Trauma-Informed or Trauma-Aware?

Over the past few years, I’ve noticed a significant increase in organisations describing themselves as trauma-informed. On one level, that’s encouraging. It means conversations about trauma, adversity, wellbeing, and psychological...

Over the past few years, I’ve noticed a significant increase in organisations describing themselves as trauma-informed.

On one level, that’s encouraging.

It means conversations about trauma, adversity, wellbeing, and psychological safety are becoming more common. More leaders are recognising that people’s experiences don’t stop at the workplace door, and that trauma can influence how individuals think, feel, relate to others, and engage with services.

But there is a question I find myself asking more and more:

Are we truly trauma-informed, or are we simply trauma-aware?

The distinction matters.

Being trauma-aware means we understand that trauma exists. We may have attended training, read articles, listened to speakers, or introduced trauma-informed language into our policies and conversations.

Awareness is an important first step.

But it is only the beginning.

Trauma-informed practice requires something much harder.

It requires us to change how we work.

I often meet organisations that have invested in excellent training. Staff leave feeling inspired, motivated, and committed to doing things differently. Yet six months later, many of the systems, processes, and cultures remain unchanged.

The language has shifted.

The practice has not.

An organisation does not become trauma-informed because its staff attended a training course.

It becomes trauma-informed when the learning influences everyday decisions.

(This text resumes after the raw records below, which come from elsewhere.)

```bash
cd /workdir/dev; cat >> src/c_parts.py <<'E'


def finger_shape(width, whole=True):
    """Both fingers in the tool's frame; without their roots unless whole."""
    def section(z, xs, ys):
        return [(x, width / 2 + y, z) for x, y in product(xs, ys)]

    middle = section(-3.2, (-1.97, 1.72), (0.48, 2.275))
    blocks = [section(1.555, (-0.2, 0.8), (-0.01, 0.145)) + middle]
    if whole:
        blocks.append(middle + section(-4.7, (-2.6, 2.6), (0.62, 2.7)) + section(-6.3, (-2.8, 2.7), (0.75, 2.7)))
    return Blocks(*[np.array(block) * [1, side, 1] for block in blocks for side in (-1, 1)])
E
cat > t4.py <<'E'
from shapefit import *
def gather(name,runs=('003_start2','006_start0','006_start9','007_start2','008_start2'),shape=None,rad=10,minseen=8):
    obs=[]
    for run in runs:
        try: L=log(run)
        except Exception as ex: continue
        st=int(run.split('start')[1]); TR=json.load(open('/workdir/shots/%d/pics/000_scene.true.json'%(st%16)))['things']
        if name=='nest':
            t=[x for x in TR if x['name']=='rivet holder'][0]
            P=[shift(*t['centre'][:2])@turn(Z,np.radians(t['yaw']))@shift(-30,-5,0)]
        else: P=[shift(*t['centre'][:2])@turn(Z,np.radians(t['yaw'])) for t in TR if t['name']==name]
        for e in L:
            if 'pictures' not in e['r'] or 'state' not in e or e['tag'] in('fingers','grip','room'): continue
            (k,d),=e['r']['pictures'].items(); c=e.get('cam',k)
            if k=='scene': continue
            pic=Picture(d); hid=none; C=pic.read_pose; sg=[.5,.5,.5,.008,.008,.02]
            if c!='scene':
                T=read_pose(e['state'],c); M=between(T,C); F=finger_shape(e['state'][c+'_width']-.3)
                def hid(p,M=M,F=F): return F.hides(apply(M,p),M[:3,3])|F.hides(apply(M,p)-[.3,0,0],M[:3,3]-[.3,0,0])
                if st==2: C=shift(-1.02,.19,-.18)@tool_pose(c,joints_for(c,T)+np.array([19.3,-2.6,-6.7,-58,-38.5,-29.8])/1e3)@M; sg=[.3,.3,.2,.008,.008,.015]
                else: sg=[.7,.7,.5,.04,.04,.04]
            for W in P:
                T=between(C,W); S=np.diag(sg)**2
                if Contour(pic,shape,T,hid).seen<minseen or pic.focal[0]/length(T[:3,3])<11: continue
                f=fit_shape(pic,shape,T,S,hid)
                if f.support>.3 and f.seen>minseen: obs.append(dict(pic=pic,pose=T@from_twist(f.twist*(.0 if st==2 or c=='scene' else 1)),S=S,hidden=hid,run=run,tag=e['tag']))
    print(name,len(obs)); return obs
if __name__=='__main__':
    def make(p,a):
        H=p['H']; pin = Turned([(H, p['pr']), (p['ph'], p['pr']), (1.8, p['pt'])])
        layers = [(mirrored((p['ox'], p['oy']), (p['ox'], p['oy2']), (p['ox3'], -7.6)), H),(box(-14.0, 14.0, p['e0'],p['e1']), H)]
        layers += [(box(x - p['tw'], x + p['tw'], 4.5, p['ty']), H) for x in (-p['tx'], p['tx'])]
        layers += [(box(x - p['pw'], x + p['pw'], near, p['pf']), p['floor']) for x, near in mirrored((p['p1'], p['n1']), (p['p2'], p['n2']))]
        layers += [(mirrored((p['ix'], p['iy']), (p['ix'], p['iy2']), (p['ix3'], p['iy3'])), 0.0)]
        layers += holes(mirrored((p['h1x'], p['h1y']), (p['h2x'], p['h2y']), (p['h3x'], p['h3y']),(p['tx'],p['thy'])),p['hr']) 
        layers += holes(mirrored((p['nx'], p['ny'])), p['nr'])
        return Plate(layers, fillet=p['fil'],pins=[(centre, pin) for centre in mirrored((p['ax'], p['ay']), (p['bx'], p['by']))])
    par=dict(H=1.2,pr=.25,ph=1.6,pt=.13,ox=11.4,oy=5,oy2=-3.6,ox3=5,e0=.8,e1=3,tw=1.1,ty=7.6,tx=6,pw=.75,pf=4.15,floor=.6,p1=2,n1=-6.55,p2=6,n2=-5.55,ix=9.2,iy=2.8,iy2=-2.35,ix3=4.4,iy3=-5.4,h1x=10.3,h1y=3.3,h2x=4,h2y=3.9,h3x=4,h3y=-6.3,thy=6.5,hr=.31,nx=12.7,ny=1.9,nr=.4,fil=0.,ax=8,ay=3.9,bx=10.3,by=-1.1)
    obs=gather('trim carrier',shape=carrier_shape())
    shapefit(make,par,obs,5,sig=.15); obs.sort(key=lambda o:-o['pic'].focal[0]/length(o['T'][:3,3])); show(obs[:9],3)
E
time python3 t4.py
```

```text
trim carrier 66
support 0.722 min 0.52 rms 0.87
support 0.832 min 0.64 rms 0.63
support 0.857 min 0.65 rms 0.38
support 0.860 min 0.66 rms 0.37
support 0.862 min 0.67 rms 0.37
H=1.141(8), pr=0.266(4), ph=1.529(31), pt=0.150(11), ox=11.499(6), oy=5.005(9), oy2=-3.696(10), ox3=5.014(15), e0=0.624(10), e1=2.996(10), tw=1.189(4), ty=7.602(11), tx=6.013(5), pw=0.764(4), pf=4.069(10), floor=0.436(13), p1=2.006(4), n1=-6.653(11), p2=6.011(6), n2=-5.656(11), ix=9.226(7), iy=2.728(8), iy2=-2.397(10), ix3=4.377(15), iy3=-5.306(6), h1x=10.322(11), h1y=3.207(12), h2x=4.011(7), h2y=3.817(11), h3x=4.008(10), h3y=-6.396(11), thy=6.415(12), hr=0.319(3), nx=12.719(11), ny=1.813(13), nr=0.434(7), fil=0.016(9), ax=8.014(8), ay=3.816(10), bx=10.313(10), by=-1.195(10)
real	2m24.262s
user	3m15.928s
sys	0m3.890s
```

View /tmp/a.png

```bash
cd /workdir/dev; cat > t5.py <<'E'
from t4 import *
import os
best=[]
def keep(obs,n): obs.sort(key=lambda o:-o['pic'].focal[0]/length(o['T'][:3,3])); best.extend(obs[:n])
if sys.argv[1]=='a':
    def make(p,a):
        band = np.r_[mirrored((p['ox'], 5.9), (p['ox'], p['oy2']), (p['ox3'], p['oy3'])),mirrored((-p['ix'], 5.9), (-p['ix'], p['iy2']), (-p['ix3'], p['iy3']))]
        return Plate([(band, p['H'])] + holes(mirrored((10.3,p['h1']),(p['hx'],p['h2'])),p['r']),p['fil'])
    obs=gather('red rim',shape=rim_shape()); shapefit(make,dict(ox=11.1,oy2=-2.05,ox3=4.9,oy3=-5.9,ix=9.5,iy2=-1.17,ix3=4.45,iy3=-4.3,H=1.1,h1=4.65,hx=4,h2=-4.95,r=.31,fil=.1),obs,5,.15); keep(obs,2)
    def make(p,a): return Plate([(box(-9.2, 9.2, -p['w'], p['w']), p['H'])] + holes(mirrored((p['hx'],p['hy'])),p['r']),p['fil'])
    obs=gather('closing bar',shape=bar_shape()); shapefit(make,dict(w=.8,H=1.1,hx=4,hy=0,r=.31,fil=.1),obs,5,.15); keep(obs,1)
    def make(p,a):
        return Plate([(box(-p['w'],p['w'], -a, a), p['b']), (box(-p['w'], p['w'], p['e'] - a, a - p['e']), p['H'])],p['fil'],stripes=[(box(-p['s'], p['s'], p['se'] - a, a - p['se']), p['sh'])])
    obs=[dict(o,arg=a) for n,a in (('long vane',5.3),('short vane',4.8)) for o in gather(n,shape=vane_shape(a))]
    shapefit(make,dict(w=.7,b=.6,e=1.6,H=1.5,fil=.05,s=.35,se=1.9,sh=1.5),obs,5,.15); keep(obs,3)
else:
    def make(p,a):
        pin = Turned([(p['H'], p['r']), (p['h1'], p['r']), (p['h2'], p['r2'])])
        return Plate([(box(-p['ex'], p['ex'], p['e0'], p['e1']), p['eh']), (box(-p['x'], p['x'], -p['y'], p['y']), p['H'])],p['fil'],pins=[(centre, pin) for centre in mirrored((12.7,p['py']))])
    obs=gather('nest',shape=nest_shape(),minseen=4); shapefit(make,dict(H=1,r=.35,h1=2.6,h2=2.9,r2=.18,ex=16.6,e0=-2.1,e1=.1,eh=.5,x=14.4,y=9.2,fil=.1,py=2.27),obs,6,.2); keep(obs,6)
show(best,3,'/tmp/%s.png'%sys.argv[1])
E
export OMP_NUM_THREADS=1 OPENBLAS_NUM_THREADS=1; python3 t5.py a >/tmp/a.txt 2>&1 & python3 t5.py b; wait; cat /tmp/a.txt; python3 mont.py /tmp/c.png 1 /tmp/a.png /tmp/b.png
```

When leaders communicate with transparency during difficult periods.

When mistakes become opportunities for learning rather than blame.

When policies are reviewed through a lens of safety, trust, choice, collaboration, and empowerment.

When supervision creates space for reflection rather than simply monitoring performance.

When wellbeing is considered in workload discussions, not just wellbeing weeks.

When people feel able to raise concerns without fear of negative consequences.

Trauma-informed practice is not something we deliver.

It is something we embed.

And that can feel uncomfortable.

Because genuine trauma-informed change often requires organisations to look inward.

To ask difficult questions.

Do our systems create psychological safety?

Are our values reflected in our behaviours?

Do people feel heard?

Do our processes support healing and growth, or do they unintentionally create barriers, fear, or shame?

These are not always easy conversations.

But they are necessary ones.

Perhaps one of the biggest misconceptions is that becoming trauma-informed is a destination.

A certificate.

A training programme.

A box to tick.

In reality, it is an ongoing commitment to learning, reflection, and improvement.

No organisation gets it right all of the time.

The goal is not perfection.

The goal is curiosity.

A willingness to keep asking whether our environments help people feel safe, respected, valued, and able to thrive.

So perhaps the question is not:

“Are we trauma-informed?”

But rather:

“What are we doing differently because we understand the impact of trauma?”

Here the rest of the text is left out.